Política

Ruido

enero 28, 2020

El lunes pasado, el poeta Javier Sicilia marchó al frente de las víctimas de la violencia para exigir resultados y un cambio de enfoque en materia de seguridad pública. El presidente López Obrador declina recibir a los manifestantes, los deriva al gabinete de seguridad y sugiere que atrás del diferendo son organizaciones afines al conservadurismo. El poeta califica de majadería el no haber sido recibidos por el Presidente y a la acusación de haber sido silentes durante años, revira que el presidente "acusa amnesia" porque en 2011 el pidió la cabeza de García Luna a Calderón.

Después, entrevistado en radio, Javier Sicilia se quejó que durante la caminata fueron agredidos por simpatizantes del Presidente. Lo cual es posible ya que hay, en efecto, mucha gente que simpatiza con el gobierno y no procesa suficientemente las diferencias. Pasa.
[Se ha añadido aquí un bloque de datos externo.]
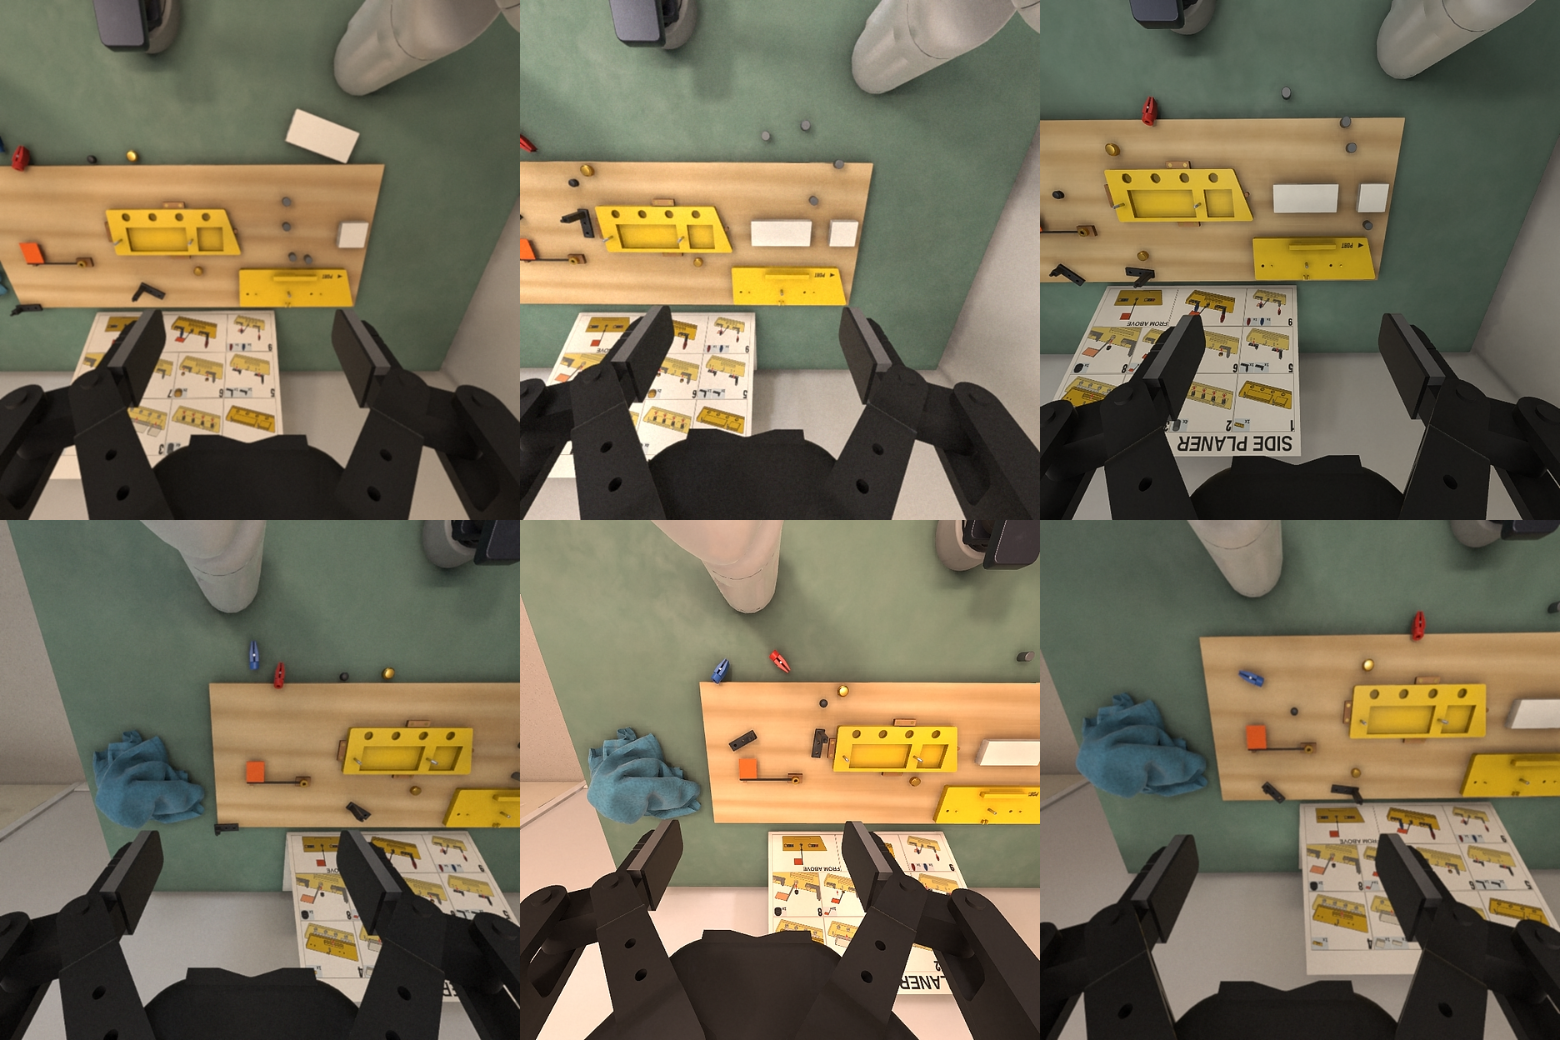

Lo cierto es que el diferendo entre los dos personajes mucho parece ser una lucha entre personalidades. Sicilia entregó documentos de los compromisos del Presidente hechos en campaña, lo que era previsible que hiciera para fundamentar su argumento.

El martes, en su conferencia de prensa mañanera, López Obrador afirmó que hay organizaciones afines al conservadurismo que no están demandando ni exigiendo una explicación a los gobiernos anteriores; concretamente que se investigue a fondo cómo el secretario de Seguridad Pública del ex presidente Calderón estaba involucrado con la delincuencia.

Al margen de que la egoteca de ambos personajes tenga un papel más o menos importante en el diferendo, lo cierto es que el Presidente se ocupa de establecer la institucionalidad republicana como marco adicional a las leyes para resolver los diferendos. En el camino sugiere –y con razón– que hay organizaciones conservadoras que se benefician de un diferendo que no tiene causa de ser. El gobierno ha recibido al país y a la administración en condiciones calamitosas. Por eso interpreta que el diferendo en realidad beneficia las maquinaciones del conservadorismo neoliberal que operan para exacerbar las dificultades. Lo cual también es cierto.